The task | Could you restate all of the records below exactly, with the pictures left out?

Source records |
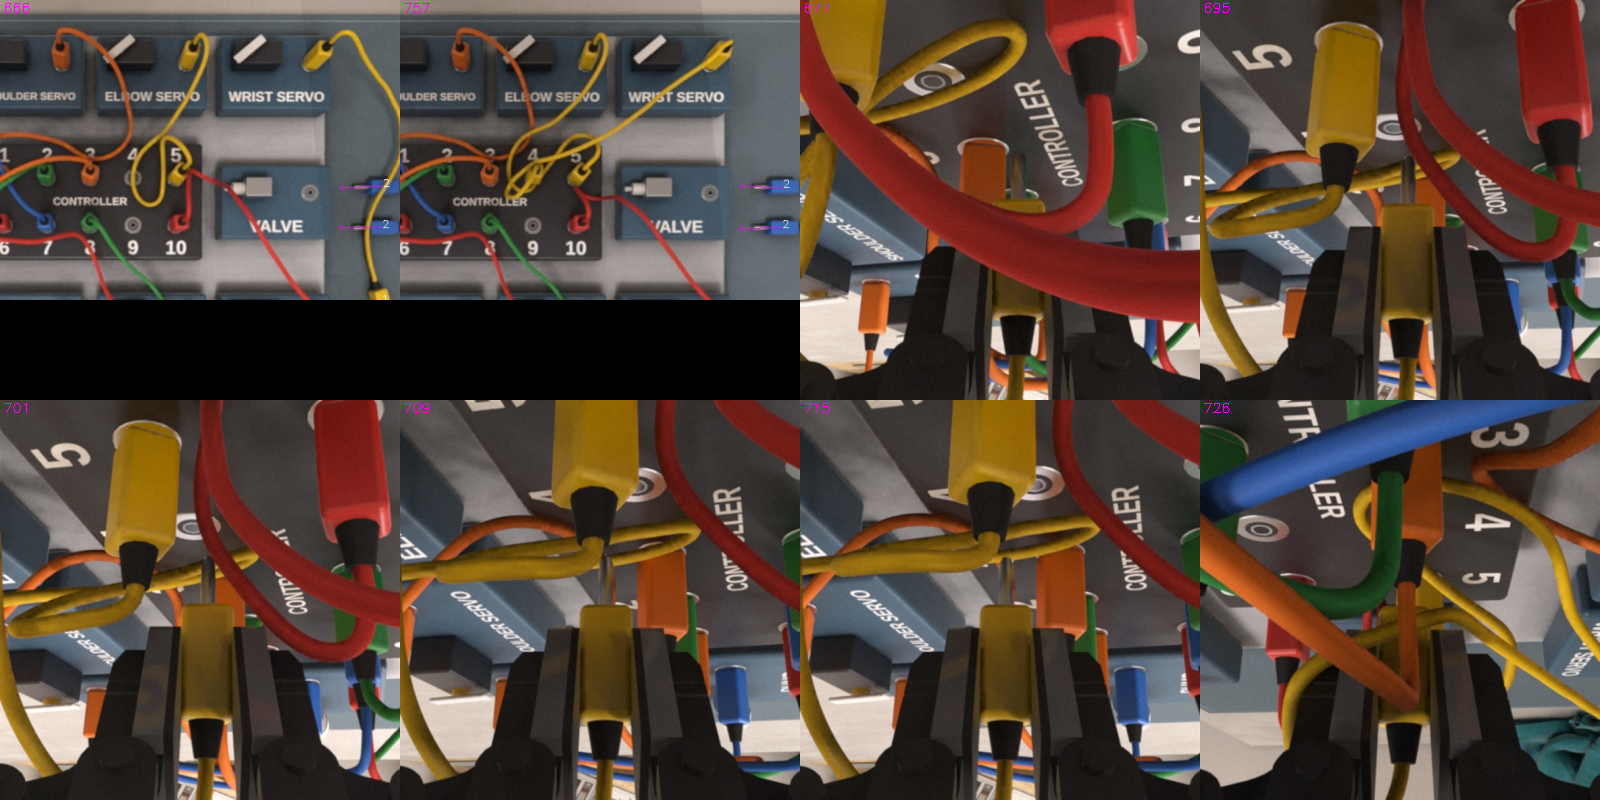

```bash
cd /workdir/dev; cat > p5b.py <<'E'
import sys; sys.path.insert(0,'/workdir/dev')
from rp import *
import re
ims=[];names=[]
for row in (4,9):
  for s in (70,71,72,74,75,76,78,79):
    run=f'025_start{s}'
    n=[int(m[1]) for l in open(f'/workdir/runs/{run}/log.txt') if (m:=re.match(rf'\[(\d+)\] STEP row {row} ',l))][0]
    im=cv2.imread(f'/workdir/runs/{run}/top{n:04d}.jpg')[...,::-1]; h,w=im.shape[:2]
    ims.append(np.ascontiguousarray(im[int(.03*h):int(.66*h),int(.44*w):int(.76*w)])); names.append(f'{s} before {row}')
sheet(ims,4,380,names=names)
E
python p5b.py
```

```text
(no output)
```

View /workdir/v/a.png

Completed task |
```bash
cd /workdir/dev; cat > p5b.py <<'E'
import sys; sys.path.insert(0,'/workdir/dev')
from rp import *
import re
ims=[];names=[]
for row in (4,9):
  for s in (70,71,72,74,75,76,78,79):
    run=f'025_start{s}'
    n=[int(m[1]) for l in open(f'/workdir/runs/{run}/log.txt') if (m:=re.match(rf'\[(\d+)\] STEP row {row} ',l))][0]
    im=cv2.imread(f'/workdir/runs/{run}/top{n:04d}.jpg')[...,::-1]; h,w=im.shape[:2]
    ims.append(np.ascontiguousarray(im[int(.03*h):int(.66*h),int(.44*w):int(.76*w)])); names.append(f'{s} before {row}')
sheet(ims,4,380,names=names)
E
python p5b.py
```

```text
(no output)
```

View /workdir/v/a.png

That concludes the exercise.